The post-Brexit state aid powers stolen by Johnson from the Welsh and Scottish Parliaments must be taken back from Westminster and Whitehall. Instead of splitting the political class struggle in three, between Scotland, England and Wales, a united anti-monopolies alliance should be built — led by a reinvigorated labour movement — to challenge the wealth and power of monopoly capital.

Among the proposals from CP branches and district and nation committees were those prioritising campaigns for the Green New Deal and public ownership of the energy sector. The party was already committed to organise a campaign with bodies such as the Indian Workers’ Association (GB) and the Bangladeshi Workers’ Council against Britain’s racist immigration and nationality laws.

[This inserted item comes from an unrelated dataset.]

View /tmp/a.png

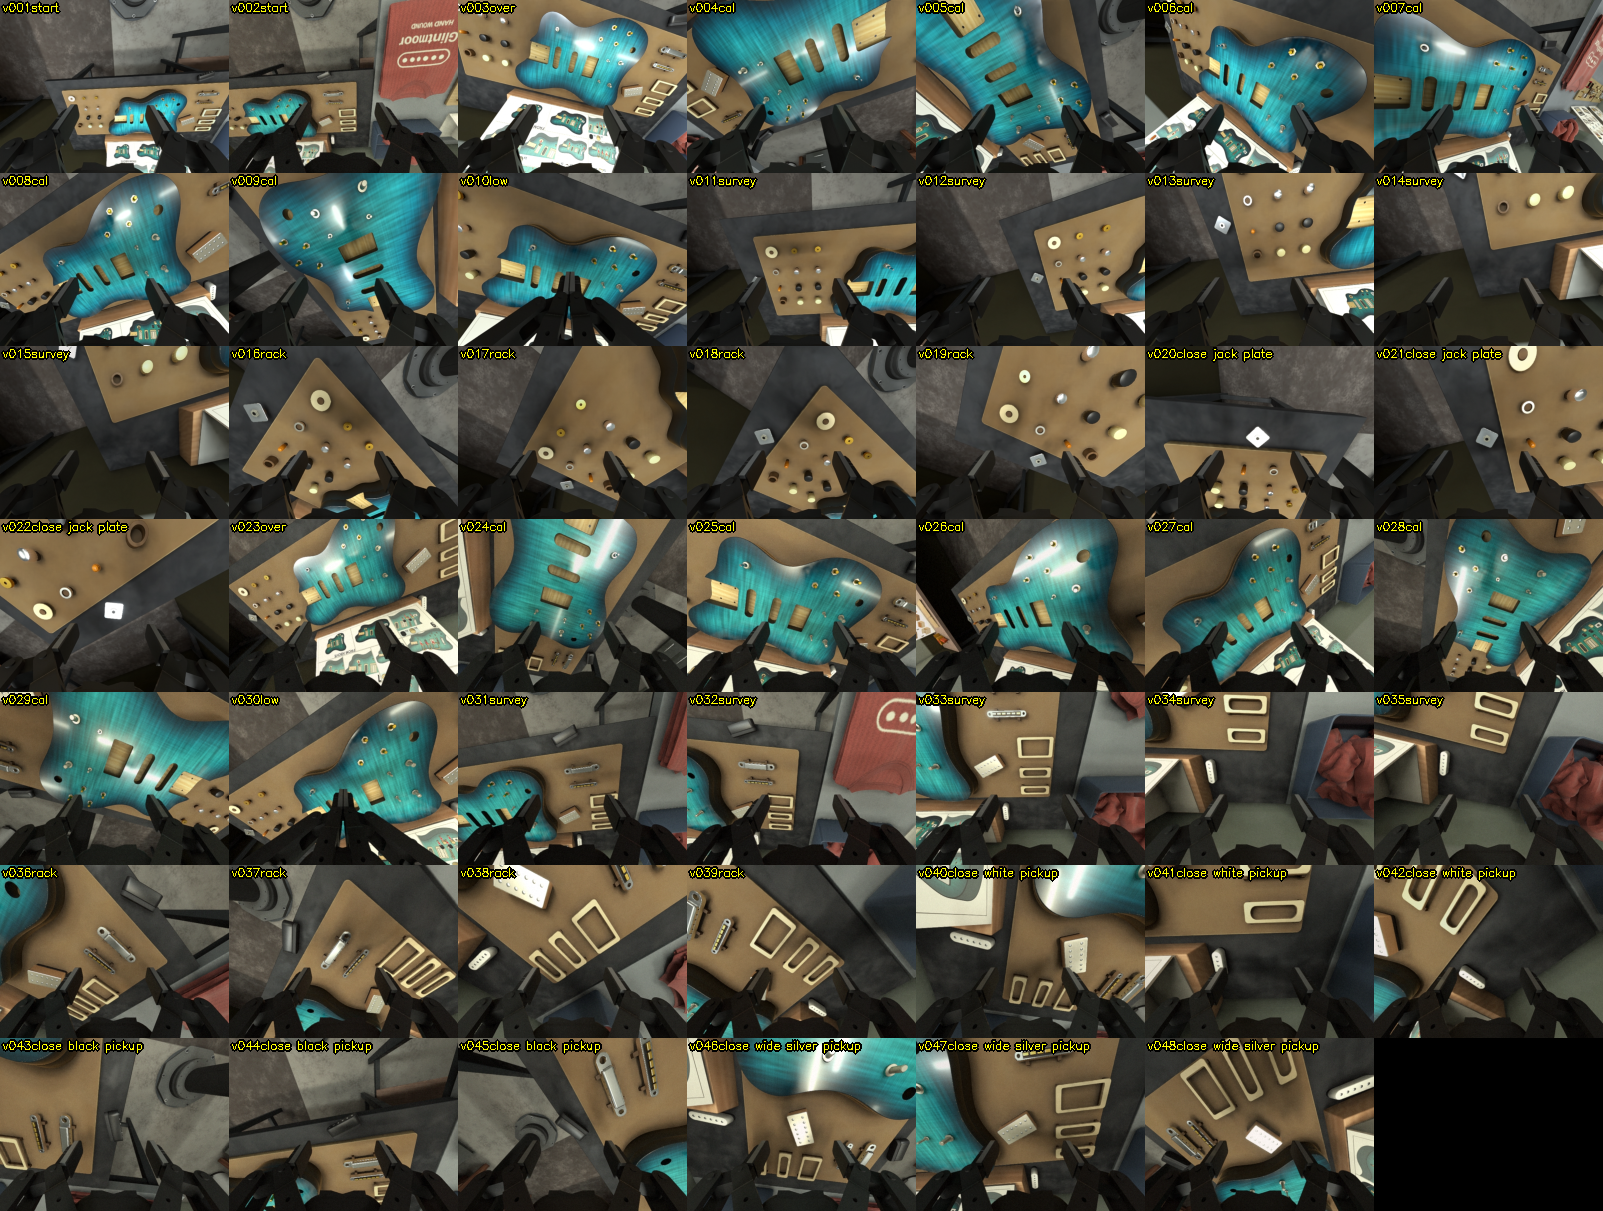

This was the greenest congress in the Communist Party’s history. It also hosted major discussions on the trade union and the community action, sex-based rights and gender identity. Delegates elected a new executive committee for the coming two years. However,  they voted in the secret ballot, it was almost certain that the Communist Party’s next leadership will be younger and more female than at any time since the re-establishment of the party in 1988.

The Congress asserted the fact that  the Internationale will be sung with greater gusto than usual at the close of the congress, after a period of significant advance by both the Communist Party and the Young Communist League.